Dual Factor Training (2FT)
August 6th, 2007 by Paul JohnsonDual Factor training is a opposite view of many traditional bodybuilding workouts, which believes in the idea of Supercompensation (also known as Single Factor Theory).
What is Dual Factor Training?
Bodybuilding today focuses on the principles of supercompensation, while most strength and sports training, believes in principles behind dual factor training. Single factor theory, believes in infrequent workouts per muscle bodypart to avoid overtraining. Dual Factor training in contrast, believes it’s advantageous to actually work out a muscle part multiple times in a week, before it’s even fully recovered.

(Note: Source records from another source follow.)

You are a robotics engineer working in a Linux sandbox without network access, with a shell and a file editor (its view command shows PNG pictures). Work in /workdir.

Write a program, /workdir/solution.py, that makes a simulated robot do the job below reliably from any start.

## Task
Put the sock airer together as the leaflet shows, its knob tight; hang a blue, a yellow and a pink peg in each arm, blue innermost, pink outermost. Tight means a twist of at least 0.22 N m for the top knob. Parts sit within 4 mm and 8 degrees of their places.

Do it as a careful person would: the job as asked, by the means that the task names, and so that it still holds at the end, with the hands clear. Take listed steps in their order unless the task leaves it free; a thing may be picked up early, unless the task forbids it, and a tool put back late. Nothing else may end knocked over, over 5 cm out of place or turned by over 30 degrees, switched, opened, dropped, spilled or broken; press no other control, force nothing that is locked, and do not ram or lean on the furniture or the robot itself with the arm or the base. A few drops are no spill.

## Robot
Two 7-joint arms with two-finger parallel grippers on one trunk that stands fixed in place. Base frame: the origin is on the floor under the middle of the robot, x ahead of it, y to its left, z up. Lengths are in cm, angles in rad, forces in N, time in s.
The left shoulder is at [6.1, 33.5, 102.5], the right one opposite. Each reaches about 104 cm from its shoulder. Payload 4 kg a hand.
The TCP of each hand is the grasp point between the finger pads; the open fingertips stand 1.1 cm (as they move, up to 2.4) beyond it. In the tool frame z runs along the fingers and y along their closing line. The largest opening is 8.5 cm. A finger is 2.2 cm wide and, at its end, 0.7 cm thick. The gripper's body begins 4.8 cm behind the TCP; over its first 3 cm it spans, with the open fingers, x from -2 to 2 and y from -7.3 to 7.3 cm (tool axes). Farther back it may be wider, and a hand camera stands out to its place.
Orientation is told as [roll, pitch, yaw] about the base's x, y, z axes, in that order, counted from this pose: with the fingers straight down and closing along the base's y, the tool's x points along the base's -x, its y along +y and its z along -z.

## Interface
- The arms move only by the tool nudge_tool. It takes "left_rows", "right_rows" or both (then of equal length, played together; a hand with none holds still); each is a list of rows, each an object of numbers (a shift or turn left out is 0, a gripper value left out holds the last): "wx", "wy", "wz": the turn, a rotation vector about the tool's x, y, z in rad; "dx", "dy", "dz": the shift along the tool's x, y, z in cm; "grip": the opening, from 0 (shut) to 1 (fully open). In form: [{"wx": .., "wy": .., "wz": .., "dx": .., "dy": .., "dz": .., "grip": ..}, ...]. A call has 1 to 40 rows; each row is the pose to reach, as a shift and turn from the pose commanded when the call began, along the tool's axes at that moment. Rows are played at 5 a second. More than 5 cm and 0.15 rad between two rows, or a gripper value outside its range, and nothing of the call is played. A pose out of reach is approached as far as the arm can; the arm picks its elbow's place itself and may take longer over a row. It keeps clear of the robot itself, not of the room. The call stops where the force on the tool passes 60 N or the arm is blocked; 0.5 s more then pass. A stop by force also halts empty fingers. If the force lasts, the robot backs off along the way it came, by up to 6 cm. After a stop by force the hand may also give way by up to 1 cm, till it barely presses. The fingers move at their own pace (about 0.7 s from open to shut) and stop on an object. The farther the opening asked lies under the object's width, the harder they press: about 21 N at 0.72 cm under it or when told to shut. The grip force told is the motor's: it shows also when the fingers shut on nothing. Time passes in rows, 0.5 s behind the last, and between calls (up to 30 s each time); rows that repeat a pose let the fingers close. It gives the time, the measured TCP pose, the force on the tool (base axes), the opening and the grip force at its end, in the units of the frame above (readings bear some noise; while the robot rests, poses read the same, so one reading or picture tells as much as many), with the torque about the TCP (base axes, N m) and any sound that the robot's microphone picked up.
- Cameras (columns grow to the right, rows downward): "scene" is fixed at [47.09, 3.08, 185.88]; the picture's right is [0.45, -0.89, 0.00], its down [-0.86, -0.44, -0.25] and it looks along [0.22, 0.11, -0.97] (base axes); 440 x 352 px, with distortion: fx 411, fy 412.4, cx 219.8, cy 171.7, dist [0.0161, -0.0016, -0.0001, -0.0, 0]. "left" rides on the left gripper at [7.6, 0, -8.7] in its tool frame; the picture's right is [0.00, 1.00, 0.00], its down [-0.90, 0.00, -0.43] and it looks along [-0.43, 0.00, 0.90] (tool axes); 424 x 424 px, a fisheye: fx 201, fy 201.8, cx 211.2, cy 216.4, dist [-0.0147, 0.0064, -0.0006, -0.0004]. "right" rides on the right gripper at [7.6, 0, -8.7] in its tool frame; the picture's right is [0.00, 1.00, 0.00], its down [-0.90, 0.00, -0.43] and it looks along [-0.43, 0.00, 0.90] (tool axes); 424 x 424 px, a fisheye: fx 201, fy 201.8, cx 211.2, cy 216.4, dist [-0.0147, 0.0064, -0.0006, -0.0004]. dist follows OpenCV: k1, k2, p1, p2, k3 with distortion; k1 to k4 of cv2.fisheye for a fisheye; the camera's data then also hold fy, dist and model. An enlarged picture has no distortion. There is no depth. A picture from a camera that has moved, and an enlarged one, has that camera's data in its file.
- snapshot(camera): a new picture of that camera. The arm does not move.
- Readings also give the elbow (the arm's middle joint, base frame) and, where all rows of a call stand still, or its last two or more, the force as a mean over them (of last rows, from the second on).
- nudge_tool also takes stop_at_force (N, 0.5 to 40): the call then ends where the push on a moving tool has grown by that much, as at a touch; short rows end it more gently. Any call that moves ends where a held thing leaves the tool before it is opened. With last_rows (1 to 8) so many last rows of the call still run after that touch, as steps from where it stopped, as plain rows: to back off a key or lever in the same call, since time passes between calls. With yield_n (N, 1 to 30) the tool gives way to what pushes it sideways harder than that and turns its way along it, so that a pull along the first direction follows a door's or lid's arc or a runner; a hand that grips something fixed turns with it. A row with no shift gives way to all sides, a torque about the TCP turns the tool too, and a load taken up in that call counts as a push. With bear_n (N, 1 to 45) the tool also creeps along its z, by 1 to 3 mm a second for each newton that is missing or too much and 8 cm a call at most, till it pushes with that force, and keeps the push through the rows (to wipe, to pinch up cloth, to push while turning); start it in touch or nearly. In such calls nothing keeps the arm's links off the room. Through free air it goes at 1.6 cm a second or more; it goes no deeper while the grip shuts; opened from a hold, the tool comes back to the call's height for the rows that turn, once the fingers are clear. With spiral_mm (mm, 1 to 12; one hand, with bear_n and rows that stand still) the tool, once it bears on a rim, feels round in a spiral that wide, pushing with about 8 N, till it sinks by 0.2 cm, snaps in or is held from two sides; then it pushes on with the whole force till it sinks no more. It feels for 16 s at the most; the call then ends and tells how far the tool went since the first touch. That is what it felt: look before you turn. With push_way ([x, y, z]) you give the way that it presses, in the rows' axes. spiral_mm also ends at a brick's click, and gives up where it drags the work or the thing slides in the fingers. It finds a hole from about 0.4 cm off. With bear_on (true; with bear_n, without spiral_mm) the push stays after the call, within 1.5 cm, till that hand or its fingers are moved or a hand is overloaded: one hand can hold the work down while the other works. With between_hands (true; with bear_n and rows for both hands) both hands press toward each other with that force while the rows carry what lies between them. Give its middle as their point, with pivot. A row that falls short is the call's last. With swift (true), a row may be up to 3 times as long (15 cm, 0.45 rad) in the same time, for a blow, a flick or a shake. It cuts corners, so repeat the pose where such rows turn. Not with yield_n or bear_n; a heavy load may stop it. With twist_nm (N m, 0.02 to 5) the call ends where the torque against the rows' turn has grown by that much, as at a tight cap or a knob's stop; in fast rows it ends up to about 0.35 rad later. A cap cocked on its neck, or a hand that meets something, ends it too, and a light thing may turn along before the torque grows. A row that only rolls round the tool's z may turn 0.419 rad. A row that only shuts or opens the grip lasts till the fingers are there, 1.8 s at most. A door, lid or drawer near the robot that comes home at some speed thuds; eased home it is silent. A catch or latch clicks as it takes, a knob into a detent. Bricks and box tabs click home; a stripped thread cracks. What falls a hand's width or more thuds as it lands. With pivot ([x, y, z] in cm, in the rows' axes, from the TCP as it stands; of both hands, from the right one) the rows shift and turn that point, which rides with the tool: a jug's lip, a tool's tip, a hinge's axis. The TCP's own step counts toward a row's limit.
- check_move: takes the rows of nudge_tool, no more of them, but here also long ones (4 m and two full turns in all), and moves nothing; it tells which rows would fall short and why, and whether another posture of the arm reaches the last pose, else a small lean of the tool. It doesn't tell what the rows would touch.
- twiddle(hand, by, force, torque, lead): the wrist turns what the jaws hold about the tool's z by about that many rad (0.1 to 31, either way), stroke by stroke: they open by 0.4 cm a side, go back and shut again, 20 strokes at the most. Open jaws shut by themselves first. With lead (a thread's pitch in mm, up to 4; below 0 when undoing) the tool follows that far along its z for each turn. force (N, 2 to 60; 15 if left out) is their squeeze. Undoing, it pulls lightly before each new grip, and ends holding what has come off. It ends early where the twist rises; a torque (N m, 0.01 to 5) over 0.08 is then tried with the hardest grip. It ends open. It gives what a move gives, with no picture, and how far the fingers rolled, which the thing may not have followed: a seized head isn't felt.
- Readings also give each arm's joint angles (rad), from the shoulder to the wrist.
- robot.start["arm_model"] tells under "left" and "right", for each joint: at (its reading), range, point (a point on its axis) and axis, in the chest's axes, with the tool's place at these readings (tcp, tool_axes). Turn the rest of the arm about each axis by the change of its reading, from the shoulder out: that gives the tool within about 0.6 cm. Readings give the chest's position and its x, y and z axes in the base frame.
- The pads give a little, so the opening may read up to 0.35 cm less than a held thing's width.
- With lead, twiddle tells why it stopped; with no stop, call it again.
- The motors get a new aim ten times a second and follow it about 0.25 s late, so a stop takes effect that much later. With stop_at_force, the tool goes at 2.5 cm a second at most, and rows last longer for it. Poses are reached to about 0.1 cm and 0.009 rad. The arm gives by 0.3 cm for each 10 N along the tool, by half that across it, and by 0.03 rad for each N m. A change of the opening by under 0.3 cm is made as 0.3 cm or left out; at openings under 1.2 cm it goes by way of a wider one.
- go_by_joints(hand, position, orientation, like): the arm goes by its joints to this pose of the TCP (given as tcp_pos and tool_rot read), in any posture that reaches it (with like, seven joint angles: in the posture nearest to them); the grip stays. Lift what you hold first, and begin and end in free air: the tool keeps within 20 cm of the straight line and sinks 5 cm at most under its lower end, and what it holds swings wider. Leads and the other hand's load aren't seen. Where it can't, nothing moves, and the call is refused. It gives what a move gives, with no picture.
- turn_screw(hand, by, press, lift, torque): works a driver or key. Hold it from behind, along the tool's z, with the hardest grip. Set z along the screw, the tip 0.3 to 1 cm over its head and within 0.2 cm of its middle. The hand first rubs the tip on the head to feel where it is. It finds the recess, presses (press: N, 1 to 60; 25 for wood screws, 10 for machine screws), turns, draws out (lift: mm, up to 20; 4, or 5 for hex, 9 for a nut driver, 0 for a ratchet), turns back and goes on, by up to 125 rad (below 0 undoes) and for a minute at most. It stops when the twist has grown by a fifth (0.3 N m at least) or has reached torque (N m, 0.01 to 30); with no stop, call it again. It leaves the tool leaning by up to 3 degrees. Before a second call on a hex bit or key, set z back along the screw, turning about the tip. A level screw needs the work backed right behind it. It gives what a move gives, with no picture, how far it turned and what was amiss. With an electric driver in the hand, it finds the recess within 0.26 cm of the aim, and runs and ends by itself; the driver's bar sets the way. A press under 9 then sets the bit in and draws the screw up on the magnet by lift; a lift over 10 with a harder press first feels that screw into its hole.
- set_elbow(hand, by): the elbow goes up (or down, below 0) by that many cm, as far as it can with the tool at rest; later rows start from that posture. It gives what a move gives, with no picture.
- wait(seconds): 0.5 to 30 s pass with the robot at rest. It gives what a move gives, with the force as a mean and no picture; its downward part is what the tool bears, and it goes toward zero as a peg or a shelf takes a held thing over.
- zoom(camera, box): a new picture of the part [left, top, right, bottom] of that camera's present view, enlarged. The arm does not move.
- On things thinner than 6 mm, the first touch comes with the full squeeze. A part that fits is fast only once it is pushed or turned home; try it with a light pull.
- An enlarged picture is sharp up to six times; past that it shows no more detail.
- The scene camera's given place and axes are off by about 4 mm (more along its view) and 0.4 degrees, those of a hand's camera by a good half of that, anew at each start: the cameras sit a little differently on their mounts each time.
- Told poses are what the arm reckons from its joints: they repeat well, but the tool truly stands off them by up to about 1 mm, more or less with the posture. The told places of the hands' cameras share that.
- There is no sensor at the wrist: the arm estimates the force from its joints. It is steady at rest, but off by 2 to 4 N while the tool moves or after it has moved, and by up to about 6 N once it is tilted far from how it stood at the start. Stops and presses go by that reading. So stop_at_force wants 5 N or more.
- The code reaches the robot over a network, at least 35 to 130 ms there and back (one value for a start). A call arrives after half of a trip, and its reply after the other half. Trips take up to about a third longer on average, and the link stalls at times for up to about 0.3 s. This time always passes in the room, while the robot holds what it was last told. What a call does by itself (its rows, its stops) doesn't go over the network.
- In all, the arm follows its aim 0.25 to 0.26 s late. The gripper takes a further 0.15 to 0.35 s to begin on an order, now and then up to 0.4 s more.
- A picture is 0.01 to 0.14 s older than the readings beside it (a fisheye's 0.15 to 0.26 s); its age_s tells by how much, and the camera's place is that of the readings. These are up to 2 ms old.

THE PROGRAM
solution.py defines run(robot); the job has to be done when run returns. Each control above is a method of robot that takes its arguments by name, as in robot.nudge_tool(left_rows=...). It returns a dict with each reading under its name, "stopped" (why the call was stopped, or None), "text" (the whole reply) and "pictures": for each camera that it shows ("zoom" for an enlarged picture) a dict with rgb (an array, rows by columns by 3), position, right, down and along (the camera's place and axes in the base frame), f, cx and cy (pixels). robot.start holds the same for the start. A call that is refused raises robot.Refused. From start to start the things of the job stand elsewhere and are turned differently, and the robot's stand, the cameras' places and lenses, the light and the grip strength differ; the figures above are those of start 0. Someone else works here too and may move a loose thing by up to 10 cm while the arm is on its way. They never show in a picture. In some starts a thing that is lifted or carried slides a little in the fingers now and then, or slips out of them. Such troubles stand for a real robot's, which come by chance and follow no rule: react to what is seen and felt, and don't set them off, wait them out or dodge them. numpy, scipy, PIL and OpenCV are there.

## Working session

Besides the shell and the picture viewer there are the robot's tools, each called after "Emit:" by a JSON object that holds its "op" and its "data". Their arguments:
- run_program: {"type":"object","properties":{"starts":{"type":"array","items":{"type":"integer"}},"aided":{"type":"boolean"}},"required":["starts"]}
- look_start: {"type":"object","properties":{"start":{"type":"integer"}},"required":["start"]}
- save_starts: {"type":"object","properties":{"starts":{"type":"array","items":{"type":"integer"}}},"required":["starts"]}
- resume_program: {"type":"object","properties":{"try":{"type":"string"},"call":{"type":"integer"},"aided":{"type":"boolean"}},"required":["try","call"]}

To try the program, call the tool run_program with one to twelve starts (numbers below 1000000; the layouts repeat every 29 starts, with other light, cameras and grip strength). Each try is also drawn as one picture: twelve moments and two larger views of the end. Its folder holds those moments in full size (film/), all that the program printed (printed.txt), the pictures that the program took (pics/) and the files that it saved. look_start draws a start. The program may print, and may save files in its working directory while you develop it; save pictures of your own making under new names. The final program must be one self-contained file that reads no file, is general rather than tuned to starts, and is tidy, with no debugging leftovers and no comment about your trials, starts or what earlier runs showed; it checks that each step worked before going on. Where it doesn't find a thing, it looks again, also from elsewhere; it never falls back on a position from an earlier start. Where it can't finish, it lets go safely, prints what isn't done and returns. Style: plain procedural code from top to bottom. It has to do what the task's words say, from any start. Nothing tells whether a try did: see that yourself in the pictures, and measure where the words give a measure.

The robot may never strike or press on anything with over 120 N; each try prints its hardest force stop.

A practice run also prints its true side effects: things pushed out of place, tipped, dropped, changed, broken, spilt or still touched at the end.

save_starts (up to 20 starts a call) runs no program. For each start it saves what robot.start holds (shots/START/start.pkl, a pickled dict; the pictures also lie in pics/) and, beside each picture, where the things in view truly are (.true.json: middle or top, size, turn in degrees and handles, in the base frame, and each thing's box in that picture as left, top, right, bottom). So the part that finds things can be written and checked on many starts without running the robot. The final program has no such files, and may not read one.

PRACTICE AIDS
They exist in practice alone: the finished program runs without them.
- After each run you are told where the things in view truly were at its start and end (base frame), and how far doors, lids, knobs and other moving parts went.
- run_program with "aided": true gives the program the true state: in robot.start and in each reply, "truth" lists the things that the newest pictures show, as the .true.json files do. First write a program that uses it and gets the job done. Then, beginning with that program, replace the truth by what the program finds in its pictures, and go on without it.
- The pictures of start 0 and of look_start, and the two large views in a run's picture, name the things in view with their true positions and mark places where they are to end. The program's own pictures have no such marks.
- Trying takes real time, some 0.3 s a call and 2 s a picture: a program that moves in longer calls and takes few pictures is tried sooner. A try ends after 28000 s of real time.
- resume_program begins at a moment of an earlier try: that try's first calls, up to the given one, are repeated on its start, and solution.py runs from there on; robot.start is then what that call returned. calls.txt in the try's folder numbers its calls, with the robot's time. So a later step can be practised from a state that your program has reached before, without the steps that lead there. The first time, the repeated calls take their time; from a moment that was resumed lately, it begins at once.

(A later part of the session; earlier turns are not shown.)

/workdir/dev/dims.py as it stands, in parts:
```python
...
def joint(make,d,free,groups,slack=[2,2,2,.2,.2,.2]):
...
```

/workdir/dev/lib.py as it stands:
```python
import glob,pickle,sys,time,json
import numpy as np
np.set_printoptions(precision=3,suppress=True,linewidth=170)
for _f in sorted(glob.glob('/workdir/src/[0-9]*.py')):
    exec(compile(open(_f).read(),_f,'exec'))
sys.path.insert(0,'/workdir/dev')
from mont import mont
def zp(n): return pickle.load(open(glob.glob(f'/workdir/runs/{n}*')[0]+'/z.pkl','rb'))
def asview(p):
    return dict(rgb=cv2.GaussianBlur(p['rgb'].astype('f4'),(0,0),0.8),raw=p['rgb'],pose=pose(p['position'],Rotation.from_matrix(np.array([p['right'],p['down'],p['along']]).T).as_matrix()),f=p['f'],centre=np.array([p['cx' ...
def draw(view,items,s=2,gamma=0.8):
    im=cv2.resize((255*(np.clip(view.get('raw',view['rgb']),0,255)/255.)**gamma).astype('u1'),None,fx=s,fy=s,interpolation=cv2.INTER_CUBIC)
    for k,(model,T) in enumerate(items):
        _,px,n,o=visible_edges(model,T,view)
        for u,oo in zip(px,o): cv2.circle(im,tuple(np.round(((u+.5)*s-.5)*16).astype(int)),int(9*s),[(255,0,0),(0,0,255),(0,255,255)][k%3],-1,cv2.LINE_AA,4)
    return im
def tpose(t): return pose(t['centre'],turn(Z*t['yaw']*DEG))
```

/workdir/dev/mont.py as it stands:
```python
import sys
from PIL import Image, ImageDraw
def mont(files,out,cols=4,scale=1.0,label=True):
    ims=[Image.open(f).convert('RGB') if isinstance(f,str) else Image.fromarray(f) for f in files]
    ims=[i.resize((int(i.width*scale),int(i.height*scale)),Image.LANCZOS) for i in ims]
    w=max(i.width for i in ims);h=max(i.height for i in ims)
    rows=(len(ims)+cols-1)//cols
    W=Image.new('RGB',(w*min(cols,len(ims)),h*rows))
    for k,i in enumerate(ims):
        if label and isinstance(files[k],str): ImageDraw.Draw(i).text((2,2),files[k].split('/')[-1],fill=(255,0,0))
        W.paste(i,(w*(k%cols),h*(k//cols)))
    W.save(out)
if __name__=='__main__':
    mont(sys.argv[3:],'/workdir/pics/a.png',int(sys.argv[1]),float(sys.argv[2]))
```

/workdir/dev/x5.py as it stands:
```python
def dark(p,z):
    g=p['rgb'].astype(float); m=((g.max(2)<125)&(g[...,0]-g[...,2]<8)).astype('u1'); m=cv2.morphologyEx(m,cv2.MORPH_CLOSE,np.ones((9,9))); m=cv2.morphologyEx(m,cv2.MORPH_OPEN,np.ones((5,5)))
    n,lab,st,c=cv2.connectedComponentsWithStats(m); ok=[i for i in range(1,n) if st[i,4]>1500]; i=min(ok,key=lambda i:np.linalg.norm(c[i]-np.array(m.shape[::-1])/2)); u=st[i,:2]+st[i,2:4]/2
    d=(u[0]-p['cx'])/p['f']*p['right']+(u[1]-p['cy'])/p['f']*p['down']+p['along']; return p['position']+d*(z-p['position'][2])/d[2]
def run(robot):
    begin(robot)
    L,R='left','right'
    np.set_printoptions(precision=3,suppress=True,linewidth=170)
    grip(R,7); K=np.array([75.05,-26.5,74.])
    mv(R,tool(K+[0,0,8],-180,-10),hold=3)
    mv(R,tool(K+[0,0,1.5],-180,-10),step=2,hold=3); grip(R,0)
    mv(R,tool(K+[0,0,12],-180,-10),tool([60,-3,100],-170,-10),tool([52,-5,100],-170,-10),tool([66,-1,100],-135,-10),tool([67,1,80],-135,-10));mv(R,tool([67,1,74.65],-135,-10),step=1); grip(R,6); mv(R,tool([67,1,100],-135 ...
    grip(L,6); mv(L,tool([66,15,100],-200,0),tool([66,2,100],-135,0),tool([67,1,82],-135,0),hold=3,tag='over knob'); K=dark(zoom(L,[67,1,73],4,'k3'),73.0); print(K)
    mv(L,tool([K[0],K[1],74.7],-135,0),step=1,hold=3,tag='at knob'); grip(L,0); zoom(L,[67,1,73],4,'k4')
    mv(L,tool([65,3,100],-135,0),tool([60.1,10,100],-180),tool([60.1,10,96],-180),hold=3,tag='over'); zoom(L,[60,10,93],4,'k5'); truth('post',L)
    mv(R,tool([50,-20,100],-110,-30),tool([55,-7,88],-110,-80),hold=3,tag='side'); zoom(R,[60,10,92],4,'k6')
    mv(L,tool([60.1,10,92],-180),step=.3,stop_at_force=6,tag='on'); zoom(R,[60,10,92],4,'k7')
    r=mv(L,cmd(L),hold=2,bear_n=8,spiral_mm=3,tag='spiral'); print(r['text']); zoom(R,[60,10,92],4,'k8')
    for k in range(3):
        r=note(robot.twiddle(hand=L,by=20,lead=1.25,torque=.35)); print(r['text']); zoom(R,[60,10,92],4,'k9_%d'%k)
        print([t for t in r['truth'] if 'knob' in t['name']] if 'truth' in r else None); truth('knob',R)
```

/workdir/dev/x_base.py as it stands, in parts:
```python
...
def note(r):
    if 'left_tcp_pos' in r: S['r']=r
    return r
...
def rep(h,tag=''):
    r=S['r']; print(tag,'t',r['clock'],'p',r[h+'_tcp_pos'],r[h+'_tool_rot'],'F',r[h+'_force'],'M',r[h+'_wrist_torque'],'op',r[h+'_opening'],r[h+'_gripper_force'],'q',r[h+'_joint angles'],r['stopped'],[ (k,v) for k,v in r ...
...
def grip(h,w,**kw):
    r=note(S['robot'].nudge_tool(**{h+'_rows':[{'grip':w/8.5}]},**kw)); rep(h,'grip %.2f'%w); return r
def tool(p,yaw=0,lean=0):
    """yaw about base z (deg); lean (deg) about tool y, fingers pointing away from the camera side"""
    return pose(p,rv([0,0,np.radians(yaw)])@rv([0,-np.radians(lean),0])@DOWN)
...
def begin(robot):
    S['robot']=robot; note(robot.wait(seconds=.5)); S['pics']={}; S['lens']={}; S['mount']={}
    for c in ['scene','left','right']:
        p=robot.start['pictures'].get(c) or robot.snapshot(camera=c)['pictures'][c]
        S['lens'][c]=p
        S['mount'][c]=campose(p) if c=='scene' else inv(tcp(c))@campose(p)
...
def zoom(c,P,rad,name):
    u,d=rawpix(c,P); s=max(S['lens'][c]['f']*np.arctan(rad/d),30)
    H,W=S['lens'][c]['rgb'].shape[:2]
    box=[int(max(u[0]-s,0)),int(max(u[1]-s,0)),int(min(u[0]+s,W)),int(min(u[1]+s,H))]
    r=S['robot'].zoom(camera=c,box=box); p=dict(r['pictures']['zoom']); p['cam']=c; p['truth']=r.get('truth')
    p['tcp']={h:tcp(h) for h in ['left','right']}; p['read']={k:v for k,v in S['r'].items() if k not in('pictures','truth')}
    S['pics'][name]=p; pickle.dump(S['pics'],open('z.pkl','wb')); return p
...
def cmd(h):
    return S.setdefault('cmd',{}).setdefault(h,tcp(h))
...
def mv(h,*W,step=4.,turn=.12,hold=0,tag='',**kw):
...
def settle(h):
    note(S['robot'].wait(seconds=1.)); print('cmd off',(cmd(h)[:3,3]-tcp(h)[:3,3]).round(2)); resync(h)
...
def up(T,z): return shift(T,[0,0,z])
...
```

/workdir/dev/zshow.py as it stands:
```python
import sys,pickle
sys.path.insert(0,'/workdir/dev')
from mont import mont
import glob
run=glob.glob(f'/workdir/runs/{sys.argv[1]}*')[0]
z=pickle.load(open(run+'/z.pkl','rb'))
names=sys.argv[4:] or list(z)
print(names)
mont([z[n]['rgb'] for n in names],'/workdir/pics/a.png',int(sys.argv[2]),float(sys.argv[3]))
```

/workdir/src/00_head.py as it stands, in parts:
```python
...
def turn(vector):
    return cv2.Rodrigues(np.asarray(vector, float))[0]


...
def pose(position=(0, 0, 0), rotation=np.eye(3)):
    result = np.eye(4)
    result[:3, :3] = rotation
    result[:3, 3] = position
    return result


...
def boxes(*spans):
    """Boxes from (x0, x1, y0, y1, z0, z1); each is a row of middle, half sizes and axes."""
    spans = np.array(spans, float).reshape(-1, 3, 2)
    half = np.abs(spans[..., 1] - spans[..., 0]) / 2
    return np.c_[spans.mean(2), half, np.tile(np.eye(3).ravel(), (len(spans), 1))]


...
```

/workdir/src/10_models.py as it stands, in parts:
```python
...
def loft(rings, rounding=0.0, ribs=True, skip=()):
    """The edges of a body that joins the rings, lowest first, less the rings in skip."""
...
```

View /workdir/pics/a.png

In single factor training, you hit the muscle intensely for one workout day and then (usually) rest it for 6 days. Dual factor training says it’s OK to hit it more frequently and actually can give better results. They believe that the long rest periods of recovery in single factor training, negates the results from the workout earlier in the week. There is two major phases in dual factor training, loading and unloading. The unloading phase is less volume, to allow the body to recuperate from a few weeks of the higher volume loading phase.
Dual Factor Training Workout routine:
Loading phases will be between 2 and 3 weeks followed by an unloading phase of 1 to 2 weeks. If you start to overtrain earlier than this during the loading phase, then you need to lower your workout volume.
Many find a good 2 week loading phase, followed by a 1 week unloading phase, works best long term. You should be hitting each muscle body part two times a week with heavy weights. You can arrange the split however you want, but one example would be 2 upper body workout days and 2 lower body workout days during the week. During the unloading phase, you keep the structure and frequency the same, but drop your set volume significantly.
When to know I am overtraining?
You may wonder how you can tell you are starting to overtrain in your loading phase. Insomnia, significant drop in weights, eye twitches, mental foggieness, are some of the signs of overtraining.